Sep 022015
 

Freire’s “Banking” concept of education is intriguing, but in the end seems oversimplified and contradictory. By classifying students as nothing more than “receptacles” in the “banking education” paradigm, Freire implies that students have no power in classroom exchange; in other words, the teacher controls the fate of the student—whether they learn or don’t learn. While Freire acknowledges that the students do have control over how they catalogue and inventory the knowledge that they collect, he implies that the teacher is the one with the power to, in this banking situation, withhold “creativity, transformation, and knowledge” (1).

In his attempt to argue for the rights of students as “truly human”, he presents them as helpless victims vulnerable to the instructor and his/her pedagogy. The reality, I think, is more complex. At some level, the teacher does hold more knowledge and power than the student, and can better identify what the students need to learn. Students don’t know what they don’t know. While I do feel there is room for instructors to bring more student-centric teaching into the classroom through things like expressive writing, to which Hairston briefly nods, the goal is ultimately to get the students engaged enough to listen to what the instructor has to say—to create wise and empathetic “depositers” (instructors) and engaged and critical receptacles (students). The relationship isn’t inherently bad.
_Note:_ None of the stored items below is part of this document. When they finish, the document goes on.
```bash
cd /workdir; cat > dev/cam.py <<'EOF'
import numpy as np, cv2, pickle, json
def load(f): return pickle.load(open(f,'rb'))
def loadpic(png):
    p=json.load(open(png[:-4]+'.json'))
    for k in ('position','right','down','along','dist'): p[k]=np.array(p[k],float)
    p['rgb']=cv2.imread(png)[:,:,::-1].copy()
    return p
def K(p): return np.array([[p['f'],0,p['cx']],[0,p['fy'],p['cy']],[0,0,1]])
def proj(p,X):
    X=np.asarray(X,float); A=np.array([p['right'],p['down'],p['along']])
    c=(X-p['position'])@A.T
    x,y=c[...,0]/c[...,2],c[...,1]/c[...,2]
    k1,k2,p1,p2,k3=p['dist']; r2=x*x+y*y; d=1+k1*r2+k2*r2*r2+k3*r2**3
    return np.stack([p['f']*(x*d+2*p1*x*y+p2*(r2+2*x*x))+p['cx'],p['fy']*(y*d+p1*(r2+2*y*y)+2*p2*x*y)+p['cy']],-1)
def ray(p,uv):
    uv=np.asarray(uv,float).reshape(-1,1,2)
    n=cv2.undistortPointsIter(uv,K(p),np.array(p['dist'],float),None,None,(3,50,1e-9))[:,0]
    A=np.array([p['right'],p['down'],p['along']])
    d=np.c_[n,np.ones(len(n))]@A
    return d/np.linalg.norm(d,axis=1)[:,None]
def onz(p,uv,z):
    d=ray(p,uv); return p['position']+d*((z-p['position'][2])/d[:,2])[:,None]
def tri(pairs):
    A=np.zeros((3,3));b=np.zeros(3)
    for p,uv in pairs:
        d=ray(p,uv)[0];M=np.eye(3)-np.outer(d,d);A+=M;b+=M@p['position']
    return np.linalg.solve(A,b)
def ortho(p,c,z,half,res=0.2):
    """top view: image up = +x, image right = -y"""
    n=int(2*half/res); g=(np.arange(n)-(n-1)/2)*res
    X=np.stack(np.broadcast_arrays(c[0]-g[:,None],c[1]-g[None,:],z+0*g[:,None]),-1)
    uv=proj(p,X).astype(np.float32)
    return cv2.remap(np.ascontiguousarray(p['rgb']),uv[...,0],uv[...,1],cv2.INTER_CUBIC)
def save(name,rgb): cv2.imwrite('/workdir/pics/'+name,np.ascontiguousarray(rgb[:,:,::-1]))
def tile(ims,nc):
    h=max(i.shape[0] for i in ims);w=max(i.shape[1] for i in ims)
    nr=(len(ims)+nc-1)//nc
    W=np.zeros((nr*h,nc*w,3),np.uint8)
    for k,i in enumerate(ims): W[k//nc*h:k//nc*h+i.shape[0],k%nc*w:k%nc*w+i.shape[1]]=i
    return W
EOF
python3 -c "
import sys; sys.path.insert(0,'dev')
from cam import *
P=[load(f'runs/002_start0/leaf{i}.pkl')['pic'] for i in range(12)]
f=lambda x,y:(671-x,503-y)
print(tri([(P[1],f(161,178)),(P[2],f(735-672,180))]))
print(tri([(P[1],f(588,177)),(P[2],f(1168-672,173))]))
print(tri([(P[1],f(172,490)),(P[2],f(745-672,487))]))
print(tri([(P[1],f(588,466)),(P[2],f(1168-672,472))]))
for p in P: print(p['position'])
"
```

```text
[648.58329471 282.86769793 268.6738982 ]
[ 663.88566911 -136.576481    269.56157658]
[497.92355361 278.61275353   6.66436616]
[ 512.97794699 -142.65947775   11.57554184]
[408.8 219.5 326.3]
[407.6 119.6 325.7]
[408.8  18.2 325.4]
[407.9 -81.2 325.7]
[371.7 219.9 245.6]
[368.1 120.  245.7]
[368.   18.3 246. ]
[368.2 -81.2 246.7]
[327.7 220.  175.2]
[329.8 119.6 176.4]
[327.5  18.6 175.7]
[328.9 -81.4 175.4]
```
And, at the end of the day, the onus falls on the student along with the teacher. Becoming a “truly human” student has a lot to do with recognizing that all the information you receive shouldn’t automatically become something you go on to deposit to someone else; the truly human student can humble him/herself to receive information, critically engage with that material, and confidently go on to counter it, or agree with it, and perhaps pass it on. No amount of a teacher’s insistence or orchestration can guarantee truly human students–that again gives the teacher all the power. Students have a responsibility to develop the ability to analyze, to disagree, to ask questions, and to push for more, rather than just receive apathetically.